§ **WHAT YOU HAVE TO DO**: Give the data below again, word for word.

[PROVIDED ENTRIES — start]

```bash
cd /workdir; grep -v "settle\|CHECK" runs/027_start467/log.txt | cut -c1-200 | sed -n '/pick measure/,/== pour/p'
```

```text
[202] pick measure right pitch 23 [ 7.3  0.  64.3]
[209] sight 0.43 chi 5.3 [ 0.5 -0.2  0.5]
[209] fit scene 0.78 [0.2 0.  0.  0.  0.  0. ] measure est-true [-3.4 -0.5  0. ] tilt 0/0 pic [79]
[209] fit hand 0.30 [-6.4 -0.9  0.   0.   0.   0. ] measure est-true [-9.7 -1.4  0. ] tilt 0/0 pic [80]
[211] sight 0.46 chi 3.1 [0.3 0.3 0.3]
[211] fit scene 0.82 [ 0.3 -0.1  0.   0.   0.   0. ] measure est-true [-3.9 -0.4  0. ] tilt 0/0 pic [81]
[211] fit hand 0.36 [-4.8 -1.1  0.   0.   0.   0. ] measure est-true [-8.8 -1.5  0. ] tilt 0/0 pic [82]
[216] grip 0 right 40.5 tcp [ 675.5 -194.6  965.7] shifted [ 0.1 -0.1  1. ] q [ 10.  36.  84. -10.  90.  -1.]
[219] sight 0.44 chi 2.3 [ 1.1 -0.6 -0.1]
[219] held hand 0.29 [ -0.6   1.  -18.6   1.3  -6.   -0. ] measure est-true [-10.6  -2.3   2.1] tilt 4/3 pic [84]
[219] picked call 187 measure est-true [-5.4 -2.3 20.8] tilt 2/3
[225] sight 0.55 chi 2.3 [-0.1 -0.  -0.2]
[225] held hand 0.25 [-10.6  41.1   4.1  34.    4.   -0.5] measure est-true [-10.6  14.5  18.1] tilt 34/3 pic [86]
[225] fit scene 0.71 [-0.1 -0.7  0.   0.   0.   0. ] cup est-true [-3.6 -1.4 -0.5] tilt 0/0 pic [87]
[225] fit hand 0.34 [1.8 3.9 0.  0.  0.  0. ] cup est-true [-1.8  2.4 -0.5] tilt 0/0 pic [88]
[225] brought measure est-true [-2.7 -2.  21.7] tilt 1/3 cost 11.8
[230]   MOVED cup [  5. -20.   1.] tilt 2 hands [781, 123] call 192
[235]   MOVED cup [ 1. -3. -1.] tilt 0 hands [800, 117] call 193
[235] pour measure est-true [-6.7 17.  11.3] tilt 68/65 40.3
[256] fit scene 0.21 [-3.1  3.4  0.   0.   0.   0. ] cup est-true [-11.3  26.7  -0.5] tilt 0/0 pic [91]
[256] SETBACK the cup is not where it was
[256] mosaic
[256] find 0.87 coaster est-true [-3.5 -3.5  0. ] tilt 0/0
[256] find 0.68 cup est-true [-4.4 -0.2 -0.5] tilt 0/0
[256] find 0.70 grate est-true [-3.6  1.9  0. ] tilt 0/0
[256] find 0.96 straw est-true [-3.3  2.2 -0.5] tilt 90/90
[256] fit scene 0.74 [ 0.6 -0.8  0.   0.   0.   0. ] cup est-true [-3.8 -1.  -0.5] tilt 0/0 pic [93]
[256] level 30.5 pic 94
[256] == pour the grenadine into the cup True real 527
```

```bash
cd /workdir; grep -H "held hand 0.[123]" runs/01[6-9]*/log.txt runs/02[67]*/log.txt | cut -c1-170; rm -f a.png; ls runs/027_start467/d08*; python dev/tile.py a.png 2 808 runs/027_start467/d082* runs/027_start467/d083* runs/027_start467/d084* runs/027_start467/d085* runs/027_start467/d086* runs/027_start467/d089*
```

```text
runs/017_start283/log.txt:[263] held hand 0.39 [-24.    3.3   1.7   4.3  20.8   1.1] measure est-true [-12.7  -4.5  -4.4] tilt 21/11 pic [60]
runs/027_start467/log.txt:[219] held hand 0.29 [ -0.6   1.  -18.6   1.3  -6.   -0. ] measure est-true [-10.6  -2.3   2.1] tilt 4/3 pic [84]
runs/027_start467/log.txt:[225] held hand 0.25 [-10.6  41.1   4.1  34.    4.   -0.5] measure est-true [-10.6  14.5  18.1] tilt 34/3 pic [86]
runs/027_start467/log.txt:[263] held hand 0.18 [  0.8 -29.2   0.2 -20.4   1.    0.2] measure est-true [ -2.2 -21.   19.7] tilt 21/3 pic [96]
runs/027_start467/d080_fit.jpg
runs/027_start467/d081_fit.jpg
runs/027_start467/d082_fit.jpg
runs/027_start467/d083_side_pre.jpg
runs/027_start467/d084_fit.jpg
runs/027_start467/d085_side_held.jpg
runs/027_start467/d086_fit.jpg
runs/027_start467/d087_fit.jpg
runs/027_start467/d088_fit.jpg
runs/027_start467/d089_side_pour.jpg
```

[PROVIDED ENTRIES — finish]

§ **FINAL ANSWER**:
```bash
cd /workdir; grep -v "settle\|CHECK" runs/027_start467/log.txt | cut -c1-200 | sed -n '/pick measure/,/== pour/p'
```

```text
[202] pick measure right pitch 23 [ 7.3  0.  64.3]
[209] sight 0.43 chi 5.3 [ 0.5 -0.2  0.5]
[209] fit scene 0.78 [0.2 0.  0.  0.  0.  0. ] measure est-true [-3.4 -0.5  0. ] tilt 0/0 pic [79]
[209] fit hand 0.30 [-6.4 -0.9  0.   0.   0.   0. ] measure est-true [-9.7 -1.4  0. ] tilt 0/0 pic [80]
[211] sight 0.46 chi 3.1 [0.3 0.3 0.3]
[211] fit scene 0.82 [ 0.3 -0.1  0.   0.   0.   0. ] measure est-true [-3.9 -0.4  0. ] tilt 0/0 pic [81]
[211] fit hand 0.36 [-4.8 -1.1  0.   0.   0.   0. ] measure est-true [-8.8 -1.5  0. ] tilt 0/0 pic [82]
[216] grip 0 right 40.5 tcp [ 675.5 -194.6  965.7] shifted [ 0.1 -0.1  1. ] q [ 10.  36.  84. -10.  90.  -1.]
[219] sight 0.44 chi 2.3 [ 1.1 -0.6 -0.1]
[219] held hand 0.29 [ -0.6   1.  -18.6   1.3  -6.   -0. ] measure est-true [-10.6  -2.3   2.1] tilt 4/3 pic [84]
[219] picked call 187 measure est-true [-5.4 -2.3 20.8] tilt 2/3
[225] sight 0.55 chi 2.3 [-0.1 -0.  -0.2]
[225] held hand 0.25 [-10.6  41.1   4.1  34.    4.   -0.5] measure est-true [-10.6  14.5  18.1] tilt 34/3 pic [86]
[225] fit scene 0.71 [-0.1 -0.7  0.   0.   0.   0. ] cup est-true [-3.6 -1.4 -0.5] tilt 0/0 pic [87]
[225] fit hand 0.34 [1.8 3.9 0.  0.  0.  0. ] cup est-true [-1.8  2.4 -0.5] tilt 0/0 pic [88]
[225] brought measure est-true [-2.7 -2.  21.7] tilt 1/3 cost 11.8
[230]   MOVED cup [  5. -20.   1.] tilt 2 hands [781, 123] call 192
[235]   MOVED cup [ 1. -3. -1.] tilt 0 hands [800, 117] call 193
[235] pour measure est-true [-6.7 17.  11.3] tilt 68/65 40.3
[256] fit scene 0.21 [-3.1  3.4  0.   0.   0.   0. ] cup est-true [-11.3  26.7  -0.5] tilt 0/0 pic [91]
[256] SETBACK the cup is not where it was
[256] mosaic
[256] find 0.87 coaster est-true [-3.5 -3.5  0. ] tilt 0/0
[256] find 0.68 cup est-true [-4.4 -0.2 -0.5] tilt 0/0
[256] find 0.70 grate est-true [-3.6  1.9  0. ] tilt 0/0
[256] find 0.96 straw est-true [-3.3  2.2 -0.5] tilt 90/90
[256] fit scene 0.74 [ 0.6 -0.8  0.   0.   0.   0. ] cup est-true [-3.8 -1.  -0.5] tilt 0/0 pic [93]
[256] level 30.5 pic 94
[256] == pour the grenadine into the cup True real 527
```

```bash
cd /workdir; grep -H "held hand 0.[123]" runs/01[6-9]*/log.txt runs/02[67]*/log.txt | cut -c1-170; rm -f a.png; ls runs/027_start467/d08*; python dev/tile.py a.png 2 808 runs/027_start467/d082* runs/027_start467/d083* runs/027_start467/d084* runs/027_start467/d085* runs/027_start467/d086* runs/027_start467/d089*
```

```text
runs/017_start283/log.txt:[263] held hand 0.39 [-24.    3.3   1.7   4.3  20.8   1.1] measure est-true [-12.7  -4.5  -4.4] tilt 21/11 pic [60]
runs/027_start467/log.txt:[219] held hand 0.29 [ -0.6   1.  -18.6   1.3  -6.   -0. ] measure est-true [-10.6  -2.3   2.1] tilt 4/3 pic [84]
runs/027_start467/log.txt:[225] held hand 0.25 [-10.6  41.1   4.1  34.    4.   -0.5] measure est-true [-10.6  14.5  18.1] tilt 34/3 pic [86]
runs/027_start467/log.txt:[263] held hand 0.18 [  0.8 -29.2   0.2 -20.4   1.    0.2] measure est-true [ -2.2 -21.   19.7] tilt 21/3 pic [96]
runs/027_start467/d080_fit.jpg
runs/027_start467/d081_fit.jpg
runs/027_start467/d082_fit.jpg
runs/027_start467/d083_side_pre.jpg
runs/027_start467/d084_fit.jpg
runs/027_start467/d085_side_held.jpg
runs/027_start467/d086_fit.jpg
runs/027_start467/d087_fit.jpg
runs/027_start467/d088_fit.jpg
runs/027_start467/d089_side_pour.jpg
```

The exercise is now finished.